On Color
Four artists talk about how they select color
If I could place a common thread between all the artists I selected for Charlotte Russell Contemporary, it would be artists who use color in unique and innovative ways. Color is what draws my eye in. Color is what gives me all the "feels." Color is what makes a work stand out. I asked four artists I love the same question:
"Let’s talk color - how do you decide your color choices?"
Here is how they responded.
Jean Gray Mohs
Color ebbs and flows for me. For a time, I was combining contrasting colors, colors that allowed for a bit of chaos and spontaneity. But now I find myself leaning into grouping of color. For my last exhibition I made 30 pieces, in this grouping there were 6 groups of 5 images. Each grouping had a thematic color that I felt investigated the personality of one person who has donated life, and each of the 5 images were meant to represent the life donated- a heart, lung, eye, liver, and so on.

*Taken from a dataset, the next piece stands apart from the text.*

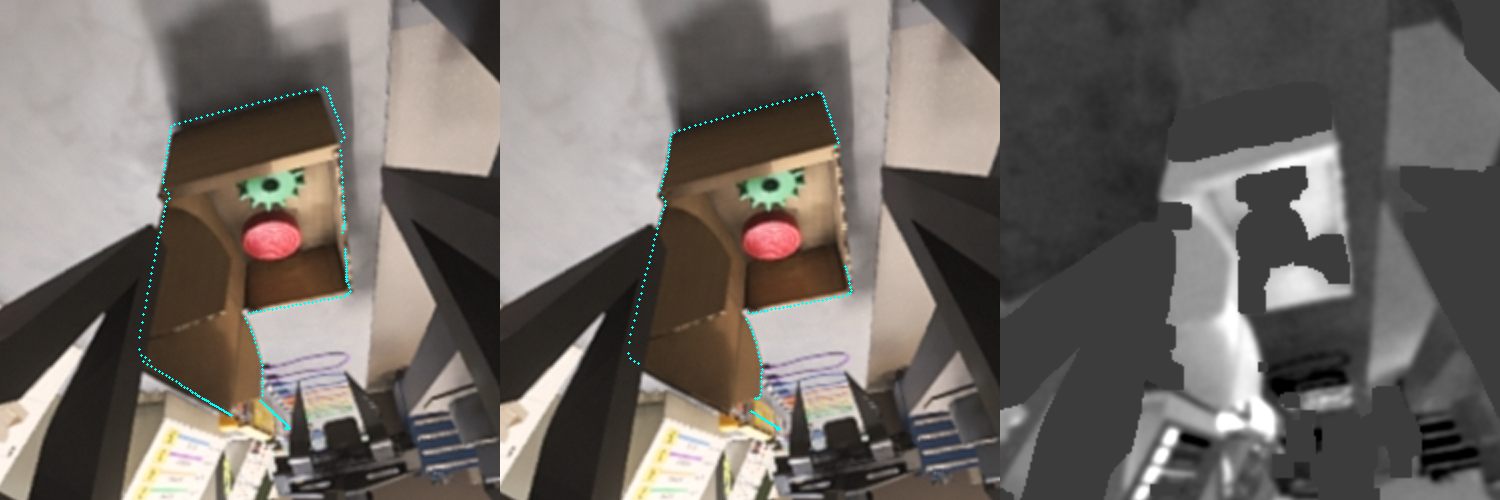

So I can gather color choices from lots of places. Often it will speak to me in the moment or from a mood.
Maggie Perrin-Key
My color choice is very intuitive. Putting colors together is something I just love to do, and I feel like I know what colors I want to be next to each other. Specific colors have a personality and become characters; sometimes they want to be next to someone specific, or go to a color party with all their friends!
Kelly Sheppard Murray
Each arrangement invites a new opportunity to explore color and consider how color and form work together to communicate something. I am drawn to vibrant colors often but also feel a strong sensitivity to the way color conjures emotional qualities or associations. In the end it can often be a very intuitive process where instinct leads me but other times I will have a color combination in mind that I want to see how it looks together or what associations the given combination will bring up when I look at it.
Emily Bartolone
Color is the one thing that is (kind of) planned out ahead of time. I premix all my colors so that I have anywhere between 12–20 options in my studio at any given time. These aren’t in any certain palette, but a mix of colors I find exciting at the moment that interact with each other interestingly. I have a pack of Color Aid paper that I keep handy to help me explore colors as well. Then, as I’m working, I can simply pull colors out of my supply and see how they’d work on any given piece. Most of the paintings in this body of work were made from a similar batch of colors, however I don’t think you’d know this without looking closely because they all interact with each other in such different ways.